Has a building ever placed you in the future? Maybe it was a visual effect: You didn’t know an overhang could protrude 50 feet outward with no visible support, or that a skyscraper could have holes punched through it or that glass could contort like vines. These moments are fleeting, though, because what you are seeing is now. What you are seeing is the trickling down of design from five, ten, even twenty years ago — design that was the future then — that is only now being realized in its glory through the advent of the technical expertise of firms like Front Inc. 

Marc Simmons, Front Inc.’s founding principle and professor of architecture at MIT, visited the Stamps Auditorium of the Walgreen Drama Center this last Tuesday to demystify such techniques for a crowd mainly comprised of head-in-the-clouds students of Taubman College of Architecture and Urban Planning.

The defined role of most architecture firms in the present day is to conceptualize buildings with minimum specificity — specifics maybe down to, say, the size of window frames and panes — and pass these drawings on to manufacturers for shop drawings with precise dimensions to be made. My education at Taubman College reflects this expectation. That’s not what Front Inc. is about.
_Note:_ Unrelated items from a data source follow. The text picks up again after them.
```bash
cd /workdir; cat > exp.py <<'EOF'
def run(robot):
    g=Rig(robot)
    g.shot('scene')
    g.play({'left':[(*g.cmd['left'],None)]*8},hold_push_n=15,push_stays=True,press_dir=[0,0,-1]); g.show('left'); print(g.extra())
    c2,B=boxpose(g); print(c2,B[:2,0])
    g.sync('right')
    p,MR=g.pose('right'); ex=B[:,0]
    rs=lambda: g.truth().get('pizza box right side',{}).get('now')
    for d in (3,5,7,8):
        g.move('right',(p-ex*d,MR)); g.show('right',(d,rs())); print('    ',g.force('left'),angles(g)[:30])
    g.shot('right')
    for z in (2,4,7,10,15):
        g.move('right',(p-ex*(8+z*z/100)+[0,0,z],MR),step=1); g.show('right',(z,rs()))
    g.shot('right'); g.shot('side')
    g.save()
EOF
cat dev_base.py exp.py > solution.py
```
Take Zaha Hadid’s Morpheus Hotel in Macau. This is the elaboration, the ambition, the ceremony, the pomp that points us to the future. Hadid’s projects are known throughout the world for their supermodernity; that is, their singular forms that swoop into our view and captivate. Unlike in the U.S. and Europe, growing tourist hubs like Macau have the means and motivations to support such escapades.

And Front has the technical expertise to realize such designs. This expertise manifests itself in the company’s ability to develop an in-house Rhino (3D modeling software) program extension that tracks and lays out all 1.6 million parts. This isn’t drawing done by hand, nor is this drawing isn’t done by selecting the “line” command in Rhino — no, this drawing is automatically generated and laid out by data sheets. Simmons showed images of this software throughout, consistently noting that they were “rhetorical”: They communicate how unfathomably complex the structure is, nothing else.

Front Inc. doesn’t make concept drawings for some manufacturer to interpret and adapt to industry standards; rather, they scrutinize these standards themselves. They run their own calculations and essentially rewrite the rules for how buildings can look and perform. For 2050 M Streetin Washington D.C., the firm in charge of design proposed a façade of several hundred modular panels of curved glass. Glass is hard enough to deal with in glass cubebuildings because it’s a poor insulator, expands quickly and by code must be energy efficient (often giving it an off-putting tint or reflectivity).

So to what ends did Front go so that the designers could have their pristine curved glass facade? Through calculation, they minimized the width of the meeting rail — the metal that joins the glass — beyond precedent. Their precision allowed for a one-pass installation with no adjustments for tolerance, saving time and money by making sure it was done right the first time (all the while doing something that’s never before been done before).

On top of fully designing such details themselves, Front Inc. hosts a mini design competition for all of their projects, paying all willing and able manufacturers to build a performance mockup — an exact replica — of a particular corner of that building. Then they fly out any number of their 40 employees over three continents to evaluate just how perfect these models are. In every case, the project owner pays in full whatever price these manufacturers name to make such mockups. That’s how much trust there is that Front will get it right. And they always have.

In 17 years of some of the most ambitious engineering work in the industry, Front Inc. has a claims record with their insurance company that is 100 percent clean. Simmons has done façades ranging from $30/square foot to $1500/square foot, and the same discipline is applied to each.

“For whatever it’s worth … it’s possible,” concluded Simmons.